I get the same sense of suspicious familiarity every time I walk into a place owned by Ladhar Leisure. Lady Grey's, Pleased To Meet You and Red House on the Quayside have fairly recently been joined by Hop and Cleaver. Each one feels, in terms of price, interior and food/booze offering to be aimed squarely at those who are willing to part with a bit more loot than the going rate in search of something just a bit "interesting" or "quirky". Guilty, with a sigh of resignation, as charged. The vibe in Hop and Cleaver on the weeknight we visited was heavy with smoke and concept. As bare bricks peered down at us, we perched on stripped back furniture at a rudimentary table and made our choices from a menu of "bang on-trend" low-and-slow meat action.

Chicken Fried Ribs
For all this cynical preamble, I should record that I was really quite looking forward to this meal. Here is not the place to get into what constitutes "proper" American style bbq (for that, have a look at Gravy Quarterly, surely the best named journal in print), but I was intrigued to find out what kind of approximation was on offer. Things got off to a solid start; chicken fried ribs packed smokey depth and tender but still toothsome meat encased in a reasonably crisp batter. The "gochujang" sauce on them was nowt spesh, but fear not: bottles of really quite superb house bbq sauce adorned our table. Made with coffee among other things, the number 2 bottle in particular was brilliantly moreish stuff, all tang, length and breadth.

Stuffed Jalapeno Poppers
Jalapeno poppers were ok, but like the ribs would've been improved by a much crisper batter.

12 Hour Pulled Pork
For mains we each ordered a "crate" comprising a meat thing and two sides, thus securing ourselves the "true barbecue canteen experience". Their words not mine. Anyway, Kasia's pulled pork was really pretty good. It had depth, sweetness, juiciness and a touch of spice. The meat had a pleasing texture; super tender but not mush. This comfortably passed the "better than I can be arsed to do at home test". The apple caramel stuff on the plate was an excellent foil for the meat; sweet spud fries were great and the "pit-smoked" beans were fine.

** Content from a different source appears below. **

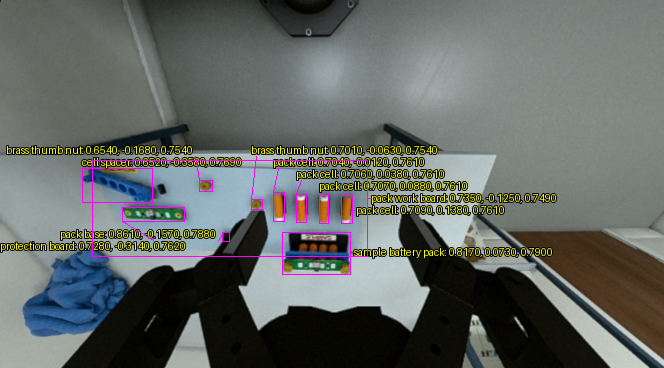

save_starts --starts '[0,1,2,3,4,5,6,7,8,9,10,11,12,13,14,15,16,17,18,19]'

Char Grilled Glazed Pork Ribs
My ribs were of a similar standard. Good meat with a sticky but not-too-sweet glaze. The fries were ok, but the mac and cheese just wasn't. That, if I'm not mistaken is chifferi pasta, and the sauce lacked the artery-bothering lactic tang that comes from serious amounts of fromage.

14 Hour Brisket
Toni's brisket was the least succesful of the meats, being a bit one-note, and not really benefiting from the presence of a thick wodge of charred white bread. A veteran of such luminaries of the bbq world as Salt Lick in Texas, Toni reckoned that brisket benefits from being served as a whole lump of slow cooked meat, rather than the pulled version here.

Salted peanut butter and chocolate cheese cake
By now pretty stuffed, we shared a portion of a well-made peanut butter cheesecake.

Service was really good; swift, efficient and unobtrusive. On the booze front, my initial indecision led to me being presented with a taster of three different beers on a plank. They were all pretty similar, IPA style things. They do have an unusually good choice of American bourbon and whiskey. I had a shot of Corsair Triple Smoke to see things off which really hit the spot.

One glaring clanger; the music was all over the bloody place. Starting off with what what sounded like an old Shine compilation CD - Stereophonics et al - we veered into chart pop and then god knows where besides. If smoke and bourbon is your concept and you want people to suspend their disbelief, feed them some proper Americana, bluegrass or whatever, not Ellie bloody Goulding. It's like the fourth wall tumbling down, in a bad way. Imagine if Kevin Spacey, during one of his to-camera monologues broke into a tap-dancing routine. It would grate and clash, as indeed it did. Another thing: the website stinks. It took me a while to get the bloody thing to work on Chrome on my PC. Weirdly, it's ok on mobile.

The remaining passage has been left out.